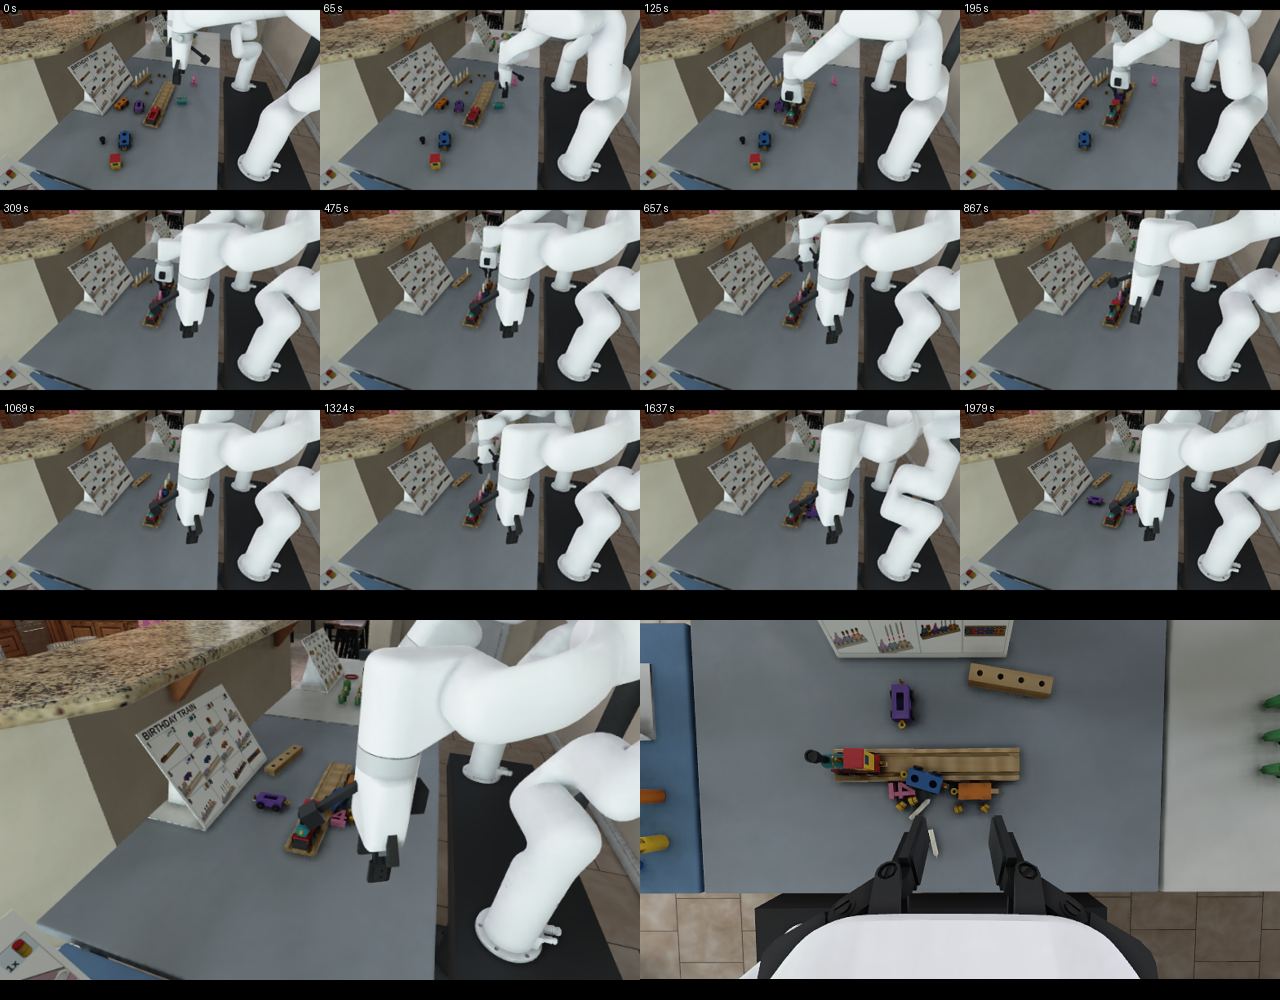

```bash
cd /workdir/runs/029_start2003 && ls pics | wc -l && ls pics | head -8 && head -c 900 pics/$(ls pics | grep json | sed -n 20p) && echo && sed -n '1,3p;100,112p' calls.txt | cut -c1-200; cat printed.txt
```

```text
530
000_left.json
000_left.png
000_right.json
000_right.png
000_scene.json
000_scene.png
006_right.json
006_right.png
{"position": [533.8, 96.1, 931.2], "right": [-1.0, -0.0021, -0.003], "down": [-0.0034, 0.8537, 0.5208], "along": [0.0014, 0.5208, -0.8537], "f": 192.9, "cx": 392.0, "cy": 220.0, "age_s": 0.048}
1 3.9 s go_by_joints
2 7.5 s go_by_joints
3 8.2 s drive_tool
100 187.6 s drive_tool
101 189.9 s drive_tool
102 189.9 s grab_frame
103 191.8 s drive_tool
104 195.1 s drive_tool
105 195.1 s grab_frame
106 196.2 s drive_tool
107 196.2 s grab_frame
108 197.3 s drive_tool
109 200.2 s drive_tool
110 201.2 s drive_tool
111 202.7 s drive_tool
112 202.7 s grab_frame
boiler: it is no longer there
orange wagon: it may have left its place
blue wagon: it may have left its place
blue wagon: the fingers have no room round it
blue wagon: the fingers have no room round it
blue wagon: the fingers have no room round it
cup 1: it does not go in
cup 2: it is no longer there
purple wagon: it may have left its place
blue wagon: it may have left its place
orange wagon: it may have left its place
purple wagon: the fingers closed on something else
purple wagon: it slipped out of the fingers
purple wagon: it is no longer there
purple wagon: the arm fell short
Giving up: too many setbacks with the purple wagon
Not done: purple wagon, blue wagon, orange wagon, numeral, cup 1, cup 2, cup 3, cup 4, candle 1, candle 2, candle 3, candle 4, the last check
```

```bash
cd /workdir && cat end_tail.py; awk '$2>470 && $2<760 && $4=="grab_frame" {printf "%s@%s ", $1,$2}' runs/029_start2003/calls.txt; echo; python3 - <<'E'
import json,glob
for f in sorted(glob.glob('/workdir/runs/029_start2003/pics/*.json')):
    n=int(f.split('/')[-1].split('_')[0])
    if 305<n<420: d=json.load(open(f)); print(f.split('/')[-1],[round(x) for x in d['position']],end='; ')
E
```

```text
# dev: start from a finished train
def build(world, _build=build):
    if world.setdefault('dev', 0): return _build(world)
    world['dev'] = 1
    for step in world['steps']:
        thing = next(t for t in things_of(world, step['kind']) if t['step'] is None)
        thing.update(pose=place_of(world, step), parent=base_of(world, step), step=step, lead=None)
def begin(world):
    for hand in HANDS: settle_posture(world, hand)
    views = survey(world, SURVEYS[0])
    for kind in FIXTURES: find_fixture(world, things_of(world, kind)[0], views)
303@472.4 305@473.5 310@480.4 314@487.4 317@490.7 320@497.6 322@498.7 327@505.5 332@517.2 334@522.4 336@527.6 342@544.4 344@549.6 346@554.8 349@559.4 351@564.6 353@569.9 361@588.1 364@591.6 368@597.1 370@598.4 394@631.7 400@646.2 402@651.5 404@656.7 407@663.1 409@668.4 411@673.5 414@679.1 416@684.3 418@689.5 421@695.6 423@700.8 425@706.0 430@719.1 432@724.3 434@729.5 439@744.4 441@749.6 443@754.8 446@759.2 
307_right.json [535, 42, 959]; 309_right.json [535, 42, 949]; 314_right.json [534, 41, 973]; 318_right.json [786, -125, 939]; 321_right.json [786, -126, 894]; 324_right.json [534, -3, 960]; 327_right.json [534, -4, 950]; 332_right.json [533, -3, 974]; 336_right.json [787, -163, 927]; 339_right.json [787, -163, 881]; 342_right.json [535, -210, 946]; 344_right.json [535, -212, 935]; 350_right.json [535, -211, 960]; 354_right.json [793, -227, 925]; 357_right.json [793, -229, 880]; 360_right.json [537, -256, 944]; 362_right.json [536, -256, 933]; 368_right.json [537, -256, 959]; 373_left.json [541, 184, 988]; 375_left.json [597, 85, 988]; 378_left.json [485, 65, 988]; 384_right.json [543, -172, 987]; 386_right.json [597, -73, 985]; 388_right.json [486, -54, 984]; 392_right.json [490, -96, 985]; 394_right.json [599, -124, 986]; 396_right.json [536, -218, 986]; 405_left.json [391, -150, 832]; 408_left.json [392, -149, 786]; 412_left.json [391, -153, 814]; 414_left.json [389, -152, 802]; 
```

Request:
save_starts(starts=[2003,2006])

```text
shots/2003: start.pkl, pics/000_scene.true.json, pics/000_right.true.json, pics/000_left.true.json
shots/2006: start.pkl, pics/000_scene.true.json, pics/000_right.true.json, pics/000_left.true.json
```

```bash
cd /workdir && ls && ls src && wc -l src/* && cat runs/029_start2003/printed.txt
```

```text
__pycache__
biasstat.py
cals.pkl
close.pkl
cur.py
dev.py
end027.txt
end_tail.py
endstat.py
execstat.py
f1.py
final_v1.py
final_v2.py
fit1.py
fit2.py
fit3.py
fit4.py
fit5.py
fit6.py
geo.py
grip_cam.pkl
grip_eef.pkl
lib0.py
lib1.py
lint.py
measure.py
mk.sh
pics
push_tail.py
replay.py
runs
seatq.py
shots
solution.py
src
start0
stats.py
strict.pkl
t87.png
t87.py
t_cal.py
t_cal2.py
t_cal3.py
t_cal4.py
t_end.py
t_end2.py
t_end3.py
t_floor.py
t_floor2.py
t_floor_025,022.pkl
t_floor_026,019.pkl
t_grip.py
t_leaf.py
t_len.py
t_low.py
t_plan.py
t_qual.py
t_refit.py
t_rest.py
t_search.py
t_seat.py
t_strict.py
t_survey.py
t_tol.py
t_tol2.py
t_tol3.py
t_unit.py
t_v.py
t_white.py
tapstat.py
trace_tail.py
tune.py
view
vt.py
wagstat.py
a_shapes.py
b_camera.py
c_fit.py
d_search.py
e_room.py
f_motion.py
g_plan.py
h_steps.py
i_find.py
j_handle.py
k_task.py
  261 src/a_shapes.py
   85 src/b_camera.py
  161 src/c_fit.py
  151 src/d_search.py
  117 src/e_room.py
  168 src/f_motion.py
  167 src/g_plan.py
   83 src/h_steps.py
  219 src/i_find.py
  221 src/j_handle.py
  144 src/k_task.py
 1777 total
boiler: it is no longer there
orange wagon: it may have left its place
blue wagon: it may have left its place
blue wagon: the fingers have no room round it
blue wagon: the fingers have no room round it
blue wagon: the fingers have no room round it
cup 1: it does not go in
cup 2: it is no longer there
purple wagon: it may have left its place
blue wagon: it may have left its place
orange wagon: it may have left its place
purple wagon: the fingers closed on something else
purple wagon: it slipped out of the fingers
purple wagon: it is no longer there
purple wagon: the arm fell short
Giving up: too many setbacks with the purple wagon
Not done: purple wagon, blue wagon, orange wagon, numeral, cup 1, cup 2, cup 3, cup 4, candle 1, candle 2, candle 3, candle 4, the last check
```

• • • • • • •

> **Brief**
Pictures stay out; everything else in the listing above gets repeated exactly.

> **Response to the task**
```bash
cd /workdir/runs/029_start2003 && ls pics | wc -l && ls pics | head -8 && head -c 900 pics/$(ls pics | grep json | sed -n 20p) && echo && sed -n '1,3p;100,112p' calls.txt | cut -c1-200; cat printed.txt
```

```text
530
000_left.json
000_left.png
000_right.json
000_right.png
000_scene.json
000_scene.png
006_right.json
006_right.png
{"position": [533.8, 96.1, 931.2], "right": [-1.0, -0.0021, -0.003], "down": [-0.0034, 0.8537, 0.5208], "along": [0.0014, 0.5208, -0.8537], "f": 192.9, "cx": 392.0, "cy": 220.0, "age_s": 0.048}
1 3.9 s go_by_joints
2 7.5 s go_by_joints
3 8.2 s drive_tool
100 187.6 s drive_tool
101 189.9 s drive_tool
102 189.9 s grab_frame
103 191.8 s drive_tool
104 195.1 s drive_tool
105 195.1 s grab_frame
106 196.2 s drive_tool
107 196.2 s grab_frame
108 197.3 s drive_tool
109 200.2 s drive_tool
110 201.2 s drive_tool
111 202.7 s drive_tool
112 202.7 s grab_frame
boiler: it is no longer there
orange wagon: it may have left its place
blue wagon: it may have left its place
blue wagon: the fingers have no room round it
blue wagon: the fingers have no room round it
blue wagon: the fingers have no room round it
cup 1: it does not go in
cup 2: it is no longer there
purple wagon: it may have left its place
blue wagon: it may have left its place
orange wagon: it may have left its place
purple wagon: the fingers closed on something else
purple wagon: it slipped out of the fingers
purple wagon: it is no longer there
purple wagon: the arm fell short
Giving up: too many setbacks with the purple wagon
Not done: purple wagon, blue wagon, orange wagon, numeral, cup 1, cup 2, cup 3, cup 4, candle 1, candle 2, candle 3, candle 4, the last check
```

```bash
cd /workdir && cat end_tail.py; awk '$2>470 && $2<760 && $4=="grab_frame" {printf "%s@%s ", $1,$2}' runs/029_start2003/calls.txt; echo; python3 - <<'E'
import json,glob
for f in sorted(glob.glob('/workdir/runs/029_start2003/pics/*.json')):
    n=int(f.split('/')[-1].split('_')[0])
    if 305<n<420: d=json.load(open(f)); print(f.split('/')[-1],[round(x) for x in d['position']],end='; ')
E
```

```text
# dev: start from a finished train
def build(world, _build=build):
    if world.setdefault('dev', 0): return _build(world)
    world['dev'] = 1
    for step in world['steps']:
        thing = next(t for t in things_of(world, step['kind']) if t['step'] is None)
        thing.update(pose=place_of(world, step), parent=base_of(world, step), step=step, lead=None)
def begin(world):
    for hand in HANDS: settle_posture(world, hand)
    views = survey(world, SURVEYS[0])
    for kind in FIXTURES: find_fixture(world, things_of(world, kind)[0], views)
303@472.4 305@473.5 310@480.4 314@487.4 317@490.7 320@497.6 322@498.7 327@505.5 332@517.2 334@522.4 336@527.6 342@544.4 344@549.6 346@554.8 349@559.4 351@564.6 353@569.9 361@588.1 364@591.6 368@597.1 370@598.4 394@631.7 400@646.2 402@651.5 404@656.7 407@663.1 409@668.4 411@673.5 414@679.1 416@684.3 418@689.5 421@695.6 423@700.8 425@706.0 430@719.1 432@724.3 434@729.5 439@744.4 441@749.6 443@754.8 446@759.2 
307_right.json [535, 42, 959]; 309_right.json [535, 42, 949]; 314_right.json [534, 41, 973]; 318_right.json [786, -125, 939]; 321_right.json [786, -126, 894]; 324_right.json [534, -3, 960]; 327_right.json [534, -4, 950]; 332_right.json [533, -3, 974]; 336_right.json [787, -163, 927]; 339_right.json [787, -163, 881]; 342_right.json [535, -210, 946]; 344_right.json [535, -212, 935]; 350_right.json [535, -211, 960]; 354_right.json [793, -227, 925]; 357_right.json [793, -229, 880]; 360_right.json [537, -256, 944]; 362_right.json [536, -256, 933]; 368_right.json [537, -256, 959]; 373_left.json [541, 184, 988]; 375_left.json [597, 85, 988]; 378_left.json [485, 65, 988]; 384_right.json [543, -172, 987]; 386_right.json [597, -73, 985]; 388_right.json [486, -54, 984]; 392_right.json [490, -96, 985]; 394_right.json [599, -124, 986]; 396_right.json [536, -218, 986]; 405_left.json [391, -150, 832]; 408_left.json [392, -149, 786]; 412_left.json [391, -153, 814]; 414_left.json [389, -152, 802]; 
```

Request:
save_starts(starts=[2003,2006])

```text
shots/2003: start.pkl, pics/000_scene.true.json, pics/000_right.true.json, pics/000_left.true.json
shots/2006: start.pkl, pics/000_scene.true.json, pics/000_right.true.json, pics/000_left.true.json
```

```bash
cd /workdir && ls && ls src && wc -l src/* && cat runs/029_start2003/printed.txt
```

```text
__pycache__
biasstat.py
cals.pkl
close.pkl
cur.py
dev.py
end027.txt
end_tail.py
endstat.py
execstat.py
f1.py
final_v1.py
final_v2.py
fit1.py
fit2.py
fit3.py
fit4.py
fit5.py
fit6.py
geo.py
grip_cam.pkl
grip_eef.pkl
lib0.py
lib1.py
lint.py
measure.py
mk.sh
pics
push_tail.py
replay.py
runs
seatq.py
shots
solution.py
src
start0
stats.py
strict.pkl
t87.png
t87.py
t_cal.py
t_cal2.py
t_cal3.py
t_cal4.py
t_end.py
t_end2.py
t_end3.py
t_floor.py
t_floor2.py
t_floor_025,022.pkl
t_floor_026,019.pkl
t_grip.py
t_leaf.py
t_len.py
t_low.py
t_plan.py
t_qual.py
t_refit.py
t_rest.py
t_search.py
t_seat.py
t_strict.py
t_survey.py
t_tol.py
t_tol2.py
t_tol3.py
t_unit.py
t_v.py
t_white.py
tapstat.py
trace_tail.py
tune.py
view
vt.py
wagstat.py
a_shapes.py
b_camera.py
c_fit.py
d_search.py
e_room.py
f_motion.py
g_plan.py
h_steps.py
i_find.py
j_handle.py
k_task.py
  261 src/a_shapes.py
   85 src/b_camera.py
  161 src/c_fit.py
  151 src/d_search.py
  117 src/e_room.py
  168 src/f_motion.py
  167 src/g_plan.py
   83 src/h_steps.py
  219 src/i_find.py
  221 src/j_handle.py
  144 src/k_task.py
 1777 total
boiler: it is no longer there
orange wagon: it may have left its place
blue wagon: it may have left its place
blue wagon: the fingers have no room round it
blue wagon: the fingers have no room round it
blue wagon: the fingers have no room round it
cup 1: it does not go in
cup 2: it is no longer there
purple wagon: it may have left its place
blue wagon: it may have left its place
orange wagon: it may have left its place
purple wagon: the fingers closed on something else
purple wagon: it slipped out of the fingers
purple wagon: it is no longer there
purple wagon: the arm fell short
Giving up: too many setbacks with the purple wagon
Not done: purple wagon, blue wagon, orange wagon, numeral, cup 1, cup 2, cup 3, cup 4, candle 1, candle 2, candle 3, candle 4, the last check
```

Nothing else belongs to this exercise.